シンクはアオイとの関係に一線を引いてアミティエのみの付き合いと割り切ったというのに。
「新九郎、やっぱりあなた疲れてるのよ。後で答えてあげるから今はもう少し休んでなさい」
「名前で呼ぶなって言ってんだろ」
「さっき裸に剥いた時に確認したけど、本当にあなたの傷は深いのよ。治療した後も痕が残ったら嫌でしょう」
「……おい待て、お前いまなんつった」
何やら全身に鳥肌が立ちそうなおぞましいセリフが聞こえた気がする。
「意識のない怪我人を裸にするのは義務だって言ったでしょう。あなたとて例外ではないわ……意外と逞しい体をしているのね。ふふ」
「ふっざけんなぶっ殺すぞテメエ!」
「アオイさまずるい! ぼくもシンくんのはだかをみたい!」
「お前も黙ってろ!」
これまで黙ってたレンがここにきて話に入ってくる。
なんだこの変態共。
いや、さすがに嘘に決まってる。
だってアオイは真正の同性愛者のはずだ。
しかもこいつは青山のことがお気に入りだったはず。
いくら変態だからって、シンクに対してそういうことをするはずがない。
その証拠にアオイの奴はさっきから愉快そうにニヤニヤしてやがる。
「わかったよ、もう何も聞かない。

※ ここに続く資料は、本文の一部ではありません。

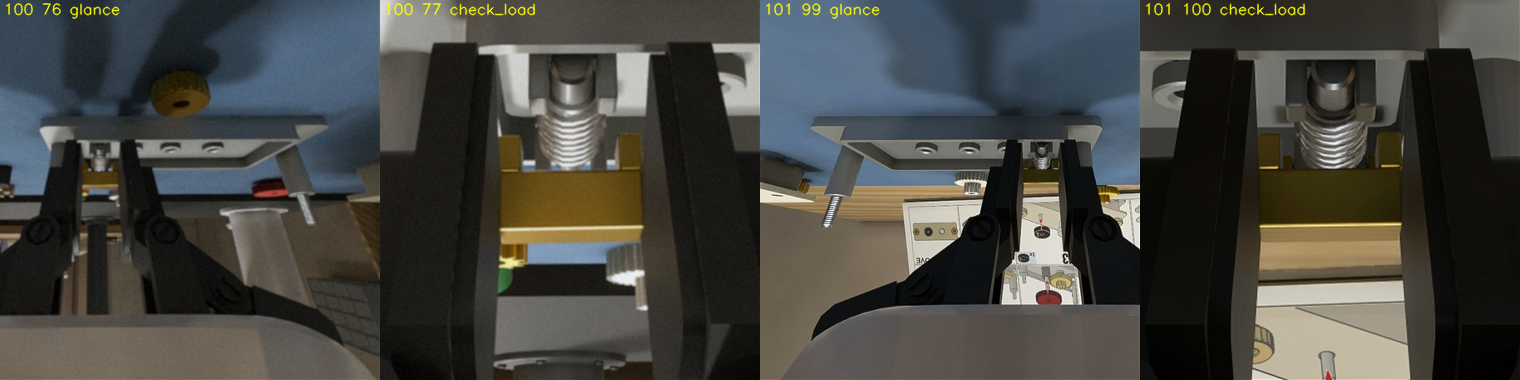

頼むからもう出て行ってくれ」
結局、話をはぐらかすのが目的だったのだろう。
乗せられるのは癪だし、できれば本人の口から否定の言葉を聞きたいところだが、これ以上話しているとマジで頭が爆発しそうだ。
「それじゃレン。あとで声をかけるから、新九郎の面倒を見ていてね」
「わかりました!」
「……そのうち、話してあげるわよ」
小声で何か呟いたようだがシンクはもう聞いていなかった。
そのままアオイは背を向けて病室から出て行く。
「はいシンくん、あーん」
レンがリンゴの切り身を差し出してくる。
黙っていたと思ったら必死に皮をむいていたらしい。
シンクは無視してベッドに横になった。
決して声には出さないが、背中の傷は叫びたくなるほどに痛みを訴え続けている。